The idea of trigonometric method is inspired by the way of parametrization of a circle. The general equation of a unit circle in a rectangular coordinates is

x^2+y^2 = 1

(2)

which is identical to the Pythagorean Identity

\sin^2 \alpha+\cos^2 \alpha =1

(3)

Comparing (2) and (3) yields the parametric equations for the unit circle.

x = \cos\alpha

y = \sin \alpha

Now for a hyperbola, is it possible to find a trigonometric identity which is difference of squares and equal to 1? Yes, the following identity will fit to our purpose.

\sec^2 \alpha -\tan^2\alpha = 1

(4)

Let

x = a\sec t \\y = b\tan t

(5)

Substituting x, y into the general form equation (1) shows the LHS is equal to 1. And the parametric equations for a hyperbola could be a pair of trigonometric functions.

Using Polynomial Identity

Similar to using trigonometrical identity, the idea of polynomial method is to find a polynomial identity that has two terms in terms of one independent variable and the difference of them is equal to 1.

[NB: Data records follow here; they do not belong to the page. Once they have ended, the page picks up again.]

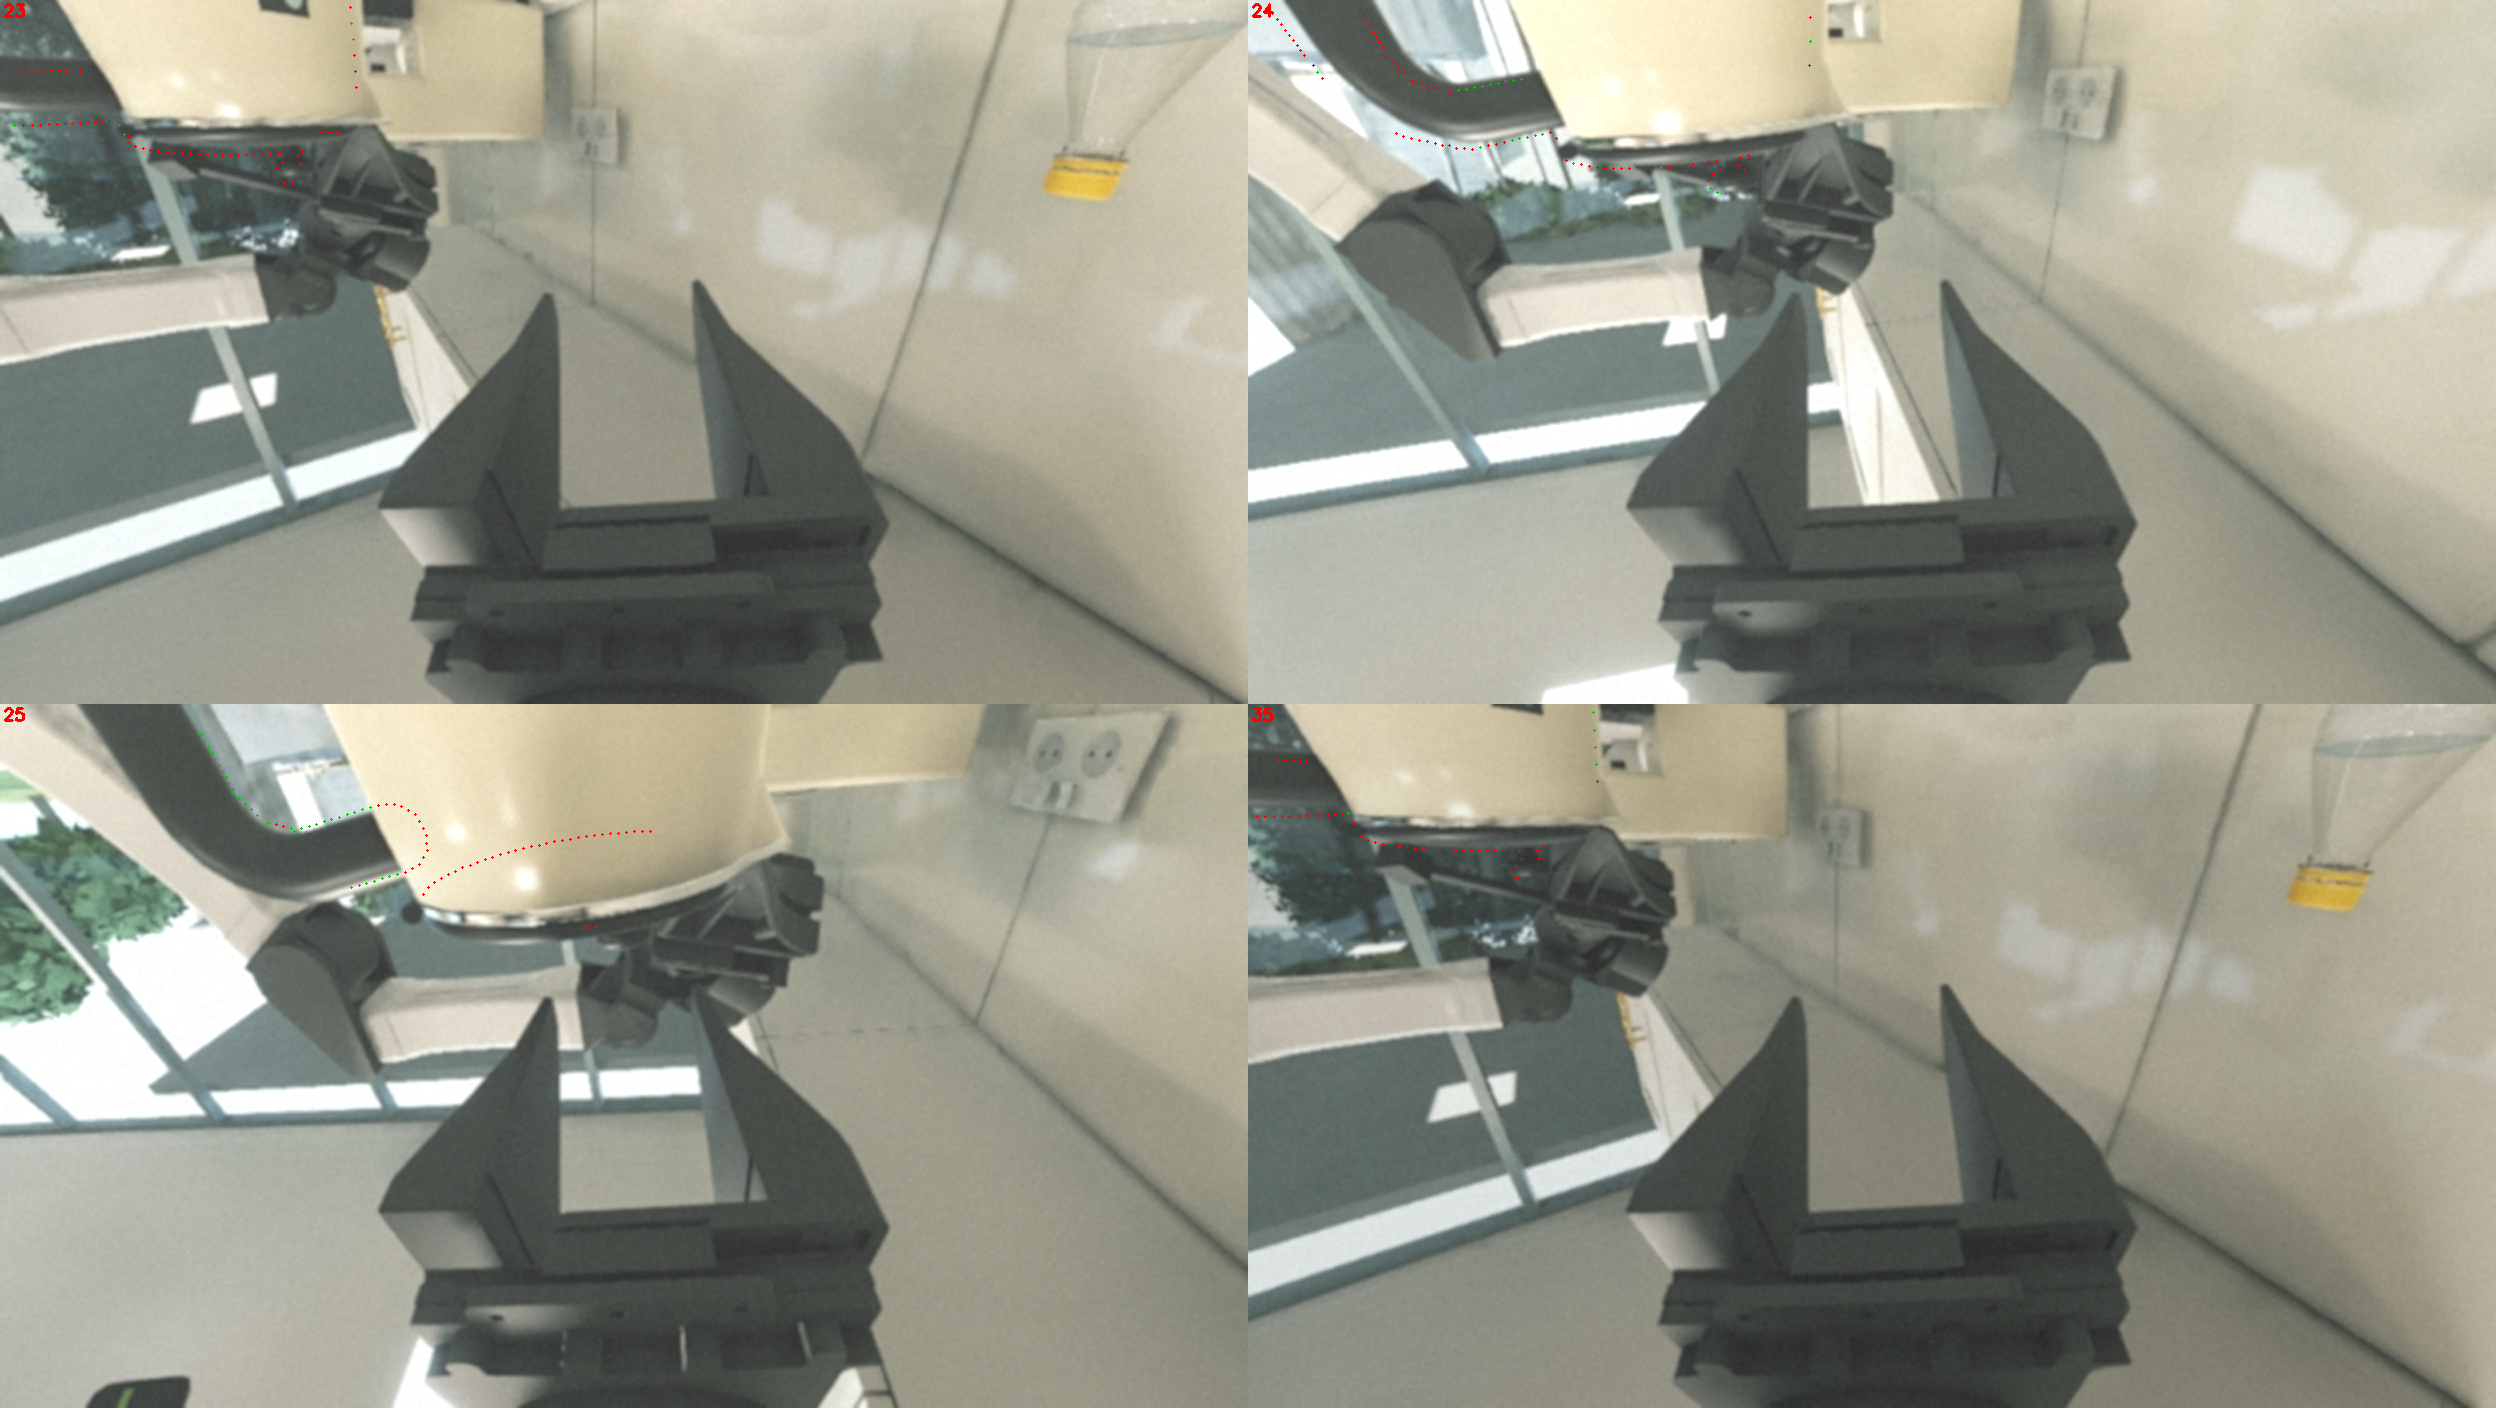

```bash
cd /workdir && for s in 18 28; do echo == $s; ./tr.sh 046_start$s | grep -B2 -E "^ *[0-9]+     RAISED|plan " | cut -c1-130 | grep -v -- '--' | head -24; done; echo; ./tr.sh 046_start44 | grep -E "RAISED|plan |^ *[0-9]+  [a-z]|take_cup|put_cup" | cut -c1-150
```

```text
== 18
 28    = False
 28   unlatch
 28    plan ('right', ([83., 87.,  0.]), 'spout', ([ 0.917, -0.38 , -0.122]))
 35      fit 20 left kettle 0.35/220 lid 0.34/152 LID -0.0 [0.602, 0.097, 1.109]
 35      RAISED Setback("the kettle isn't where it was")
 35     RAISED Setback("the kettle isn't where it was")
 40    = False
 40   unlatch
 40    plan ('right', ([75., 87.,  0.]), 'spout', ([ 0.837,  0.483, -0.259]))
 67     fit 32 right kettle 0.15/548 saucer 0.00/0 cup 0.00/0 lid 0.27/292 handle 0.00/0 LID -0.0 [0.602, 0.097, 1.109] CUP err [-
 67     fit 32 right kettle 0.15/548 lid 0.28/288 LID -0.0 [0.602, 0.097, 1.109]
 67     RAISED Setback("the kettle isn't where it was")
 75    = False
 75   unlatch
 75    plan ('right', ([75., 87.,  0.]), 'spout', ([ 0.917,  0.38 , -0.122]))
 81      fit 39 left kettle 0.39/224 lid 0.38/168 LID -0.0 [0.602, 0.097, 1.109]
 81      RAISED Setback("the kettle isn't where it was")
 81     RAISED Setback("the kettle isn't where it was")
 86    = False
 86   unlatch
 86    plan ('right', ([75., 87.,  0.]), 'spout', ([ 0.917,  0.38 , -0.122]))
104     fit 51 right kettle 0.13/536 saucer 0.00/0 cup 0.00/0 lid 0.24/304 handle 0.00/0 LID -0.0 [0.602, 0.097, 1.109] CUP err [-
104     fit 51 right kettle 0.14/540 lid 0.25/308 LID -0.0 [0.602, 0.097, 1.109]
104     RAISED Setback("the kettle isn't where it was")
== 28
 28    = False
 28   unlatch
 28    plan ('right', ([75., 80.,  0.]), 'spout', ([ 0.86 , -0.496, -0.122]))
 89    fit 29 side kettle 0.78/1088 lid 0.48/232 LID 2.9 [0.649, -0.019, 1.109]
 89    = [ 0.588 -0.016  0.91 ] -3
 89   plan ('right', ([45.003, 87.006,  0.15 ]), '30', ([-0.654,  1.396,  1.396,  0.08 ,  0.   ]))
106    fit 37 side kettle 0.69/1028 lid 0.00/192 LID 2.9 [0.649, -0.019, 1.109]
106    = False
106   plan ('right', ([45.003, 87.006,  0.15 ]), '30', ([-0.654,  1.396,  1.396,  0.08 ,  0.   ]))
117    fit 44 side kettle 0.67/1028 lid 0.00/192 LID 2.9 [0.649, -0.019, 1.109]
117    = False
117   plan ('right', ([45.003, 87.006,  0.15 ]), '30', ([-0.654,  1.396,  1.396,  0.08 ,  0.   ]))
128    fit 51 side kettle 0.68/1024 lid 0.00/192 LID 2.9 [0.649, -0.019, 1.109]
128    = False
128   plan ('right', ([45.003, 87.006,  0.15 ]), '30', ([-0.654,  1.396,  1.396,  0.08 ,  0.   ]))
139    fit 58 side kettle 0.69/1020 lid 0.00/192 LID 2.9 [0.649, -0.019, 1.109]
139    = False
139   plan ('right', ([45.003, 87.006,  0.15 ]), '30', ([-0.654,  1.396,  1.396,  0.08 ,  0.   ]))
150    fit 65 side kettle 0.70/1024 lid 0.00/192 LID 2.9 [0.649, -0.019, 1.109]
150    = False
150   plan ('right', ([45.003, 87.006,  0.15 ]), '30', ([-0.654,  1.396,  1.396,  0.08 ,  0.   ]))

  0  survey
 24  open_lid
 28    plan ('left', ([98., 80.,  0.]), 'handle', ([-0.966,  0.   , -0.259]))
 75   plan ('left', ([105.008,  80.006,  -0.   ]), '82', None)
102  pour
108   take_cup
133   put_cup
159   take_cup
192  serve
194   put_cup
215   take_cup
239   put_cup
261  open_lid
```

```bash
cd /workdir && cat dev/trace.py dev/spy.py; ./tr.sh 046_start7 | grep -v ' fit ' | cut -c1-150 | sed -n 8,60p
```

Let's consider the following identity.

\Big( t+\dfrac{1}{t} \Big) ^2-\Big( t-\dfrac{1}{t} \Big) ^2 = 4

Dividing both sides by 4 gives similar identity like (4)

\Big[ \dfrac{1}{2} \Big( t+\dfrac{1}{t} \Big)\Big] ^2-\Big[\dfrac{1}{2} \Big( t-\dfrac{1}{t} \Big)\Big] ^2 = 1

(6)

Comparison (6) with the general equations of the hyperbola gives a polynomial version parametric equation.

\begin{alignedat}{2} x = \dfrac{1}{2} a( t+\dfrac{1}{t} ) \\ y = \dfrac{1}{2} b( t-\dfrac{1}{t} ) \end{alignedat}

(7)

The equations can be also expressed as

\begin{alignedat}{2} x = \dfrac{1+t^2}{2t} a \\ y = \dfrac{t^2-1}{2t} b \end{alignedat}

(8)

If we refer to the double angle identities of trigonometric functions, the parametric parts of above equations are identical to the left hand sides of \csc 2\alpha and \cot 2\alpha

\def\arraystretch{3.5} \begin{array}{|c|c|} \hline \tan 2 \alpha = \dfrac{2\tan \alpha }{1-\tan^2\alpha } &\cot 2 \alpha =\dfrac{ 1-\tan^2\alpha }{ 2\tan \alpha } \\ \hline \sin 2\alpha = \dfrac{2\tan \alpha }{1+\tan^2 \alpha } & \csc2\alpha = \dfrac{1+\tan^2\alpha }{2\tan\alpha } \\ \hline \cos 2\alpha =\dfrac{1-\tan^2 \alpha }{1+\tan^2\alpha }& \sec 2\alpha = \dfrac{1+\tan^2\alpha }{1-\tan^2\alpha } \\ \hline \end{array}

The polynomial identity is equivalent to the trigonometric identity,

\csc^2 \alpha -\cot^2\alpha = 1

(9)

Find Parametric Equations of a hyperbola using geometrical method

In the figure are a hyperbola and its auxiliary circle centered at origin. P is an arbitrary point on the hyperbola with its perpendicular point to axis of symmetry at point A. AB is the tangent to the circle with tangent point at B, then

BC = a

Let t be the angle formed by radius BC with the positive x axis. Since \triangle ABC is a right triangle,

\cos t = \dfrac{BC}{AC} =\dfrac{a}{AC}

AC = a\cdot \dfrac{1}{\cos t} =a\sec t

which is the abscissa of the point P. Now we get parametric function for x,

x = a\sec t

Next we substitute x into general equation to solve for y.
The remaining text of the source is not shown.